The second man nodded to the first, and they escorted the girl up the beach. Renzo followed, recalling the key weakness that his trainer had identified in his fighting skills. No killer instinct, he’d said. Stick to running.
That was his plan.
The walkway between the beach and the parking lot was lined on either side by rows of cabanas. The men turned to face him, stopping beside a bathroom stall. Their grip tightened on the girl’s arms. She winced. The leader inched up the hem of his polo shirt to reveal the pistol tucked at his waist. “Any tricks and she dies,” he said.
The girl’s breathing quickened. Renzo nodded. He readied himself. The leader motioned to his subordinate.
The man shoved the girl into the stall. “Not a sound,” he growled as he closed the door behind her. Her soft whimper was filled with relief. Renzo could imagine her huddled in a ball beside the toilet, watching their shadows through the slats in the door. Both men turned to face him.
“Let’s go,” the leader said. The girl was safe for the moment, Renzo thought. The sooner he and the two men turned the corner into the parking lot, the sooner she could slip away. He allowed himself to be taken. Each man grabbed an arm.
They stopped when they reached the graveled lot. The leader’s gaze panned th
e area. The black BMW that had blocked Renzo’s path earlier was parked by the entrance. Its motor idled. The driver nodded. His hand went to the dash, and the sedan’s trunk popped open.
My coffin, Renzo realized with a start. There was no one else around. They would kill him here and dump him later. The men tightened their grip and walked him forward. But instead of responding with tension, Renzo relaxed his muscles—as he’d been taught. The subconscious reaction of the men holding him was instinctual. They relaxed as well.
He sagged, allowing his dead weight to pull at the men’s grip. They held on with angry grunts and yanked upward. In the same instant, Renzo combined his force with theirs by springing into a backflip. Grips gave way. Renzo turned to run. But instead of freedom, he found himself staring down the barrel of a silenced weapon. It was wielded by a third man, who had followed them down the walkway. A wisp of smoke leaked from the muzzle—and Renzo knew that the girl was dead.
“Bastardo,” he gasped. The other two spun him around.
“You’re fast,” the leader said. He pressed his own pistol against Renzo’s chest. “But experience trumps speed every t—”

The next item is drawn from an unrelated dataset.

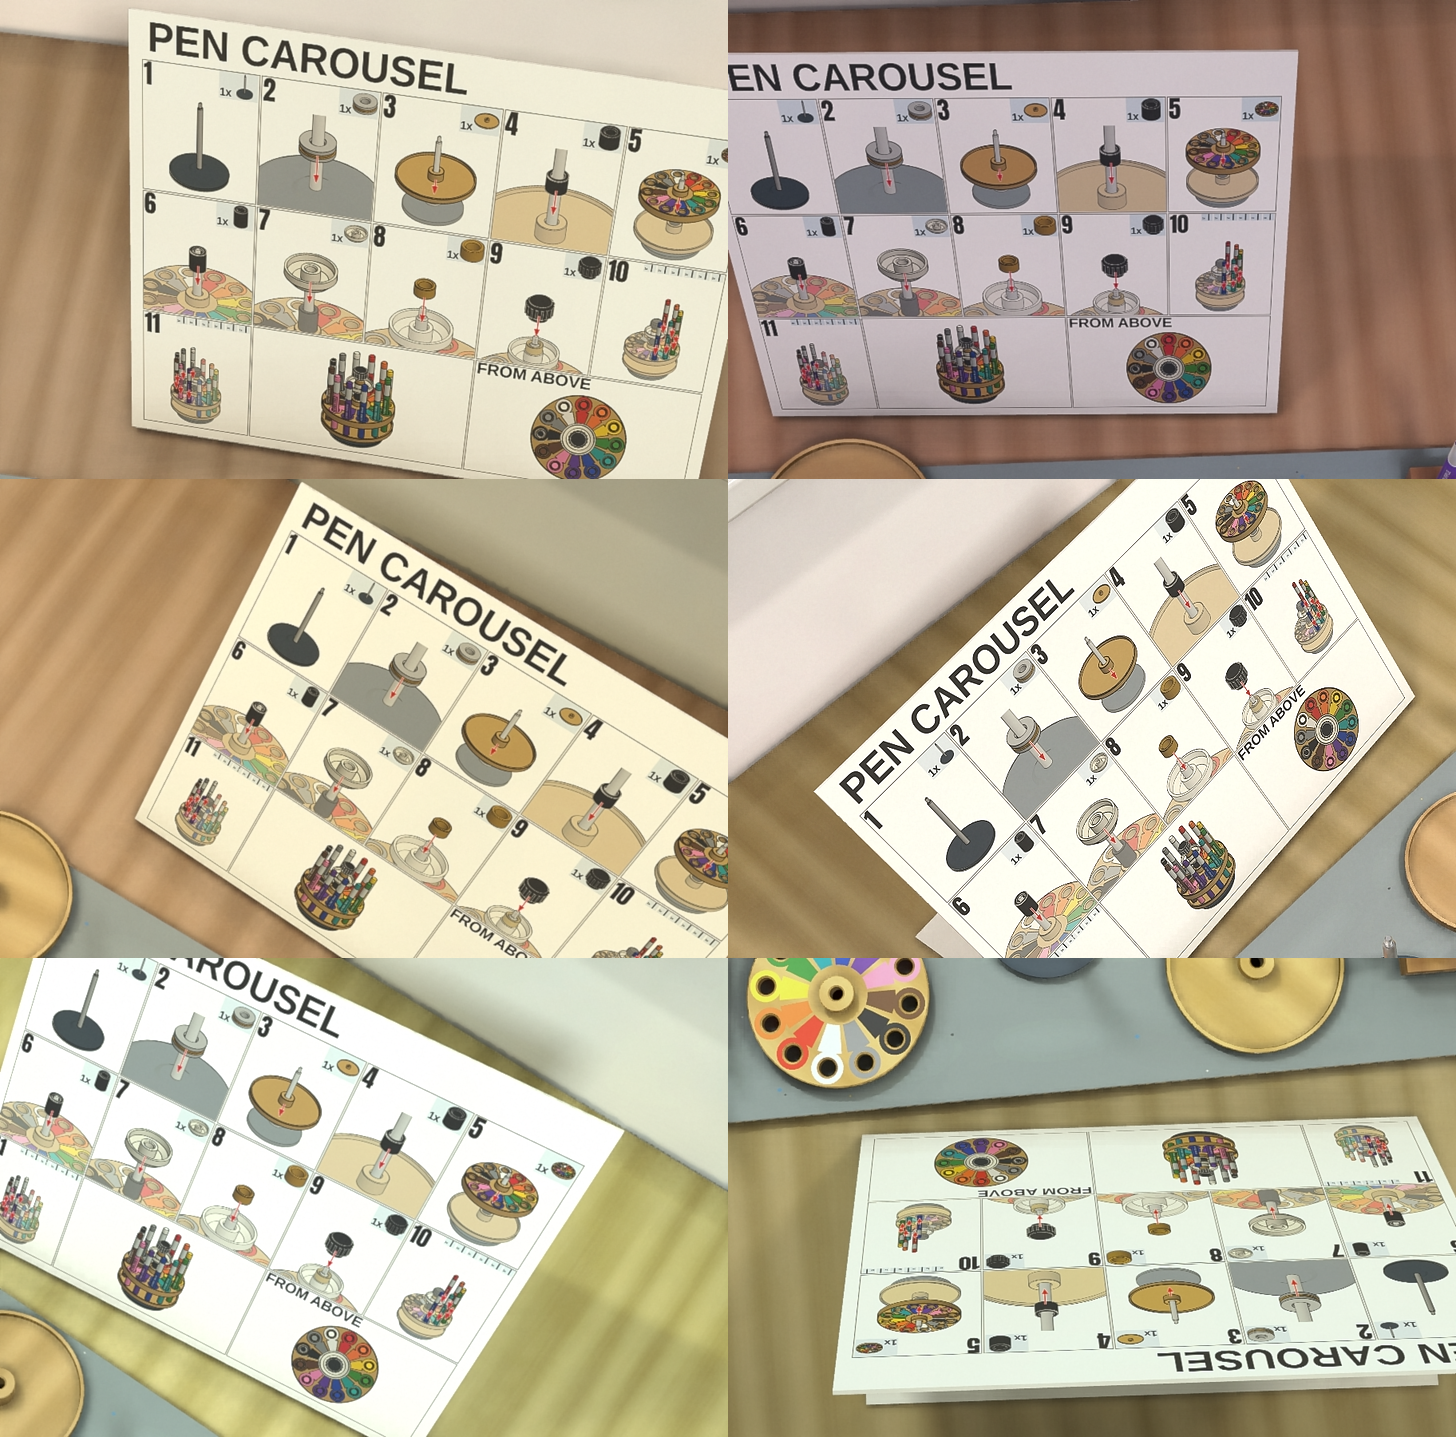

He cut off when the horn sounded from the waiting sedan. A van filled with bobbing heads drove into the lot. It was followed by a man on a scooter. Guns disappeared. A door slid open on the van, and a family of six piled out. Two of the youngest children jumped up and down with enthusiasm. The leader patted Jake on the back as if they were old pals. He whispered, “They will die unless you get in the car.” Renzo could barely breathe past the rage he felt over the death of the girl. But he didn’t doubt the truth of the man’s words. He allowed himself to be ushered toward the sedan.
The scooter idled under the shadows of a tree. The rider wore an oversize helmet that looked odd above the shorts and baggy shirt that revealed thin arms and bony knees. The tinted helmet visor hid his face. His head tilted to one side as if he were taking in the scene. Renzo willed him to leave for his own safety. The man didn’t budge.
The two thugs walked on either side of Renzo. The one who had killed the girl moved ahead of them. He opened the rear passenger door, motioning for Renzo to get in. But Renzo’s attention was still on the scooter driver. It appeared as though the man stared directly at him from behind his visor. His helmeted head shook slowly from side to side as if he were warning Renzo not to enter the car. But a firm hand on Renzo’s lower back reminded him that he had little choice. He glanced over his shoulder. The family had gathered their beach bags. They were walking toward the sand. The kids ran ahead.